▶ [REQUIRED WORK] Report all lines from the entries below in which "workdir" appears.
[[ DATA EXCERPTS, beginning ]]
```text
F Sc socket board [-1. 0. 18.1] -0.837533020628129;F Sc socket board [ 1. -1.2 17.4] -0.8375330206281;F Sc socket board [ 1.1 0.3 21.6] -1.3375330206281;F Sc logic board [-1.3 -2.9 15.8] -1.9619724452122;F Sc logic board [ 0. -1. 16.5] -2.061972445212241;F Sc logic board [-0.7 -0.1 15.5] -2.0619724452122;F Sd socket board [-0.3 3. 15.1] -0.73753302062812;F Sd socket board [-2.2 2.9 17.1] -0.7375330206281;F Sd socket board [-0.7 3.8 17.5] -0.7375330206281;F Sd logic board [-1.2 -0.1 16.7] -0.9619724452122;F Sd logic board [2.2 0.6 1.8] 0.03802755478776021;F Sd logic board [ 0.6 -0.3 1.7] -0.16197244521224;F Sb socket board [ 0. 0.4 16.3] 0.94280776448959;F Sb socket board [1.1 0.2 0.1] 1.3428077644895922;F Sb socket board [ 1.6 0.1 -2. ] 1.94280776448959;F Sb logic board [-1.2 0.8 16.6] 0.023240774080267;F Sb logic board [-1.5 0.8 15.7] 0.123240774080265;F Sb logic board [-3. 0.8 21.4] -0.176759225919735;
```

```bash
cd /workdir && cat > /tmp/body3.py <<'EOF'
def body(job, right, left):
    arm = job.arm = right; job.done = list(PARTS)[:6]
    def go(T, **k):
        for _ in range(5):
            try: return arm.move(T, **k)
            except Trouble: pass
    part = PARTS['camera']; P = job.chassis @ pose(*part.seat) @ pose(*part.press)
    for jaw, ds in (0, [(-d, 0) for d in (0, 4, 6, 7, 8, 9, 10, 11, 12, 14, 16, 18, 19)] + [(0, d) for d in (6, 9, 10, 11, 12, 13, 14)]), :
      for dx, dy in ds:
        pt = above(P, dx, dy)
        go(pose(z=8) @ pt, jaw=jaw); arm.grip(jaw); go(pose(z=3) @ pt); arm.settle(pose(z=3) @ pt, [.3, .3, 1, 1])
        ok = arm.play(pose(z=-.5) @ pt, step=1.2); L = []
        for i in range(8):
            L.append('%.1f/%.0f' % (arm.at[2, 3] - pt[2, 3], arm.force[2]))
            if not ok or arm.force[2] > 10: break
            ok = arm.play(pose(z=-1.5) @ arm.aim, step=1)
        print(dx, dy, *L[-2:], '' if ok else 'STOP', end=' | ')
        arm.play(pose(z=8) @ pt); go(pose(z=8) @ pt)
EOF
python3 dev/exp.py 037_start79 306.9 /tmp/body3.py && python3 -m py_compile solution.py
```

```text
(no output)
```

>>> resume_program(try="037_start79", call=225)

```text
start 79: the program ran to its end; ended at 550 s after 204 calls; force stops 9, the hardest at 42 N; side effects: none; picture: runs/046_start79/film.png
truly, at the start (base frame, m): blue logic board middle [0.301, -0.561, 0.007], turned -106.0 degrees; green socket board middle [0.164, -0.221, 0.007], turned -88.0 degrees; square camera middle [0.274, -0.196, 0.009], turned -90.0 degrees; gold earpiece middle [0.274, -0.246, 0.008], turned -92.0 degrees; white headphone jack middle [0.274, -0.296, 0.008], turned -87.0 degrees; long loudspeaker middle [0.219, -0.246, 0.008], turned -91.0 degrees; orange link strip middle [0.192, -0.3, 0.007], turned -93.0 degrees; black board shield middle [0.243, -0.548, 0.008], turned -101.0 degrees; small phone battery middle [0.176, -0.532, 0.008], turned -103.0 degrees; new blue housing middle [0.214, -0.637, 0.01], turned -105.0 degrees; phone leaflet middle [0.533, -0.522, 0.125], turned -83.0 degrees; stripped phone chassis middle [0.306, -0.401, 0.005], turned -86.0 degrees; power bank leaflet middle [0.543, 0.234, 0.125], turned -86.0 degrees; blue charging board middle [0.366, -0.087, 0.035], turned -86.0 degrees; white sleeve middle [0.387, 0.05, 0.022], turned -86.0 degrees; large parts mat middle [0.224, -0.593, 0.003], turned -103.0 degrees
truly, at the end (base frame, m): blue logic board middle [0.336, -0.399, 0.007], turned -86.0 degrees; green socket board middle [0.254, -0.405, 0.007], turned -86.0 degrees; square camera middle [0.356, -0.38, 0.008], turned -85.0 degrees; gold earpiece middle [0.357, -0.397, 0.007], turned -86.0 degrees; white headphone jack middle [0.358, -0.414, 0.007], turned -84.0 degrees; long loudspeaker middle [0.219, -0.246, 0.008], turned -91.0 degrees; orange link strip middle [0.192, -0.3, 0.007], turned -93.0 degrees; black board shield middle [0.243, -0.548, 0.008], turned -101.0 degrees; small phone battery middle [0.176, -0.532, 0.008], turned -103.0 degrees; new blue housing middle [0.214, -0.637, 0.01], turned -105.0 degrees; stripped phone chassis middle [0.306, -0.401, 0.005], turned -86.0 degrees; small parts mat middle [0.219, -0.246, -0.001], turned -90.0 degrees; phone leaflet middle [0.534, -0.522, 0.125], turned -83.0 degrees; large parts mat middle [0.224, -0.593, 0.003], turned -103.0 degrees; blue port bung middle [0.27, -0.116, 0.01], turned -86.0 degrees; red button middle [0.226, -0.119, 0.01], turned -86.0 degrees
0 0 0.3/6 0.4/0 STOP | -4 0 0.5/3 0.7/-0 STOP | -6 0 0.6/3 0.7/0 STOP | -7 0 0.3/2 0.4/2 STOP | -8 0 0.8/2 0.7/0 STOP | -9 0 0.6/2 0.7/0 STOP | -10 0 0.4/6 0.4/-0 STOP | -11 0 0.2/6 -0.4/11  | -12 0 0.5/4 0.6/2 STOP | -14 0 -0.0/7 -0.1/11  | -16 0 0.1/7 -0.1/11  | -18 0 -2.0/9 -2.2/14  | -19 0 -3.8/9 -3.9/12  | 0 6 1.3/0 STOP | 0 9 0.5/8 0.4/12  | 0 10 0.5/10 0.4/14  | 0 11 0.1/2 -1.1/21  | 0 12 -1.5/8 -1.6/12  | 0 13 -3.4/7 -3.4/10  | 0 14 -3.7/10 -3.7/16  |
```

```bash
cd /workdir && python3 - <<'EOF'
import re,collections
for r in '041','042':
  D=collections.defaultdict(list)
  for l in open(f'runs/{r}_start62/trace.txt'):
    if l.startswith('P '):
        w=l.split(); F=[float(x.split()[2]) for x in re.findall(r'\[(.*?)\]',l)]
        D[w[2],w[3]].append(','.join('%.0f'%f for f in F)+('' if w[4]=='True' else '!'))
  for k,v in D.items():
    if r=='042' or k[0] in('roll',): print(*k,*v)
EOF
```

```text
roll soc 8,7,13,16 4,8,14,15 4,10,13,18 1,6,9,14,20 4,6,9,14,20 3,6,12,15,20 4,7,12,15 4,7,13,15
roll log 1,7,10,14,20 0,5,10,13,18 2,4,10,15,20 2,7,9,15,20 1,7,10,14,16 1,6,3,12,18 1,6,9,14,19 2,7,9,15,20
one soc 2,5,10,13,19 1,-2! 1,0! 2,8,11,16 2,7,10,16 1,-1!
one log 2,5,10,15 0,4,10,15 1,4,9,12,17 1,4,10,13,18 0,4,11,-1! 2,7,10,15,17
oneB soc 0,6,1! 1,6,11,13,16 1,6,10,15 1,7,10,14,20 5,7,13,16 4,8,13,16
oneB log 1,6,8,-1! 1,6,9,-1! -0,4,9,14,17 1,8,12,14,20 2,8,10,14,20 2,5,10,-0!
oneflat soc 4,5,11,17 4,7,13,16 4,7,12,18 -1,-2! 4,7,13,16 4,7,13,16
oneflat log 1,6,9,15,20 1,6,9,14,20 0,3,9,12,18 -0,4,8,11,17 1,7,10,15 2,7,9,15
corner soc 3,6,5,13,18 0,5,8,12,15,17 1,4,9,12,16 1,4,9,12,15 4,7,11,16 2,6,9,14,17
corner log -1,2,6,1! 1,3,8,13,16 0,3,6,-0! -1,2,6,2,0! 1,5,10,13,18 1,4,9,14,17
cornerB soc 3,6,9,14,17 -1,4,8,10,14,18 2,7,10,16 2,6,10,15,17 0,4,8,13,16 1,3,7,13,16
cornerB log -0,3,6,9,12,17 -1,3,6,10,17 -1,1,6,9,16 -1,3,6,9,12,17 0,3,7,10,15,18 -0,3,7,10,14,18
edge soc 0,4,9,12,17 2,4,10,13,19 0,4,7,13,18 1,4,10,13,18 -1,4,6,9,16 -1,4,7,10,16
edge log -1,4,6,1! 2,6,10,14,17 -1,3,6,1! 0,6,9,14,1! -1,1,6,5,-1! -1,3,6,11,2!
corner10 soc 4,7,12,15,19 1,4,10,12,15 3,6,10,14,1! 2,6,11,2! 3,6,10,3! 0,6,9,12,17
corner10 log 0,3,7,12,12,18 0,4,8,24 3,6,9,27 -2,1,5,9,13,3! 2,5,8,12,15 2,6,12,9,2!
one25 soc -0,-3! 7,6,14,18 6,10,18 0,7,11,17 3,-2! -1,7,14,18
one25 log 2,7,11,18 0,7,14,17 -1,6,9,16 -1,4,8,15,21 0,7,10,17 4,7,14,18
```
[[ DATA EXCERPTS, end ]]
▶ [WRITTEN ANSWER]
cd /workdir && cat > /tmp/body3.py <<'EOF'
cd /workdir && python3 - <<'EOF'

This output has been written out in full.